IMPLICATIONS FOR THE ELEMENTAL RECYCLING

As noted by Bebout (1995), Ryan et al. (1995, 1996), and Bebout et al. (1999), metamorphism at the slab/mantle interface may prevent the deep subduction of highly volatile components such as H2O, N, B, As, Cs, and I (Snyder et al., this volume). The large but selective enrichments of fluid-mobile elements in the serpentinite muds (this study) and clasts (Savov, 2004), their distinct REE distributions, and the fractionation of B, Cs, and As from Rb, Li, Ba, Pb, and U reveal a distinctive elemental signature produced through the depletion of the subducted Mariana slab assemblage (Plank and Langmuir, 1998; Kelley et al., 2003).

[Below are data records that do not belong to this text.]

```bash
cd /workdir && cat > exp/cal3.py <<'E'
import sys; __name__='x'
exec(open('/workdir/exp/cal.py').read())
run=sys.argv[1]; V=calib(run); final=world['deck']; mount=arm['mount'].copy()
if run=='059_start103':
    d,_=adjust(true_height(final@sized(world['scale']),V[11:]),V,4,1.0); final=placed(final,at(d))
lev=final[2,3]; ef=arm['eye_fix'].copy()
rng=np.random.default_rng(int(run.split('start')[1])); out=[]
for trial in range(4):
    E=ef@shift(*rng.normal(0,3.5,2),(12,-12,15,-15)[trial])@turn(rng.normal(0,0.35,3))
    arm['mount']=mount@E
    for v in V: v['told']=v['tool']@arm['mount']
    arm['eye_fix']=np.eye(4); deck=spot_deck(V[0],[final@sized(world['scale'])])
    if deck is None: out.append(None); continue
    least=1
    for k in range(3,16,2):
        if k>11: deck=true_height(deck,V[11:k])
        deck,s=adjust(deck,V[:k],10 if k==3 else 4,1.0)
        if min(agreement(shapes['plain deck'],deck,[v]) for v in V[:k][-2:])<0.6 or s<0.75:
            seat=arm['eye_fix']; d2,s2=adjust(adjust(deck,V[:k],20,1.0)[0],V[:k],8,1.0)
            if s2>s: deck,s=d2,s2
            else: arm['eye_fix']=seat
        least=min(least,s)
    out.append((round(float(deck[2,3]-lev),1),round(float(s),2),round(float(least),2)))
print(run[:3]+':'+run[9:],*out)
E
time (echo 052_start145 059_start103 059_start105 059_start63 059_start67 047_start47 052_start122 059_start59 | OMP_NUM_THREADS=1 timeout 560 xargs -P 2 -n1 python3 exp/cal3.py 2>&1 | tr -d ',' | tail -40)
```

The mechanical mixing of mineralogically diverse metabasalt fragments with serpentinized peridotites in the forearc mantle wedge may help explain the large B and Li isotope fractionations required to produce the isotopic oddities of various forearc mantle and slab-derived rocks (Benton et al., 2001, 2004; Savov et al., 2002; Marschall et al., 2003). The extreme enrichments of fluid-mobile elements in serpentinite muds could not be explained by simple mechanical mixing with slab-derived metamorphic schists. Because the fluid-mobile element enrichment patterns in the serpentinized muds resemble those of serpentinized peridotites, we suggest that they both were created by interaction with deeply derived slab fluids having very high B, As, and Cs contents.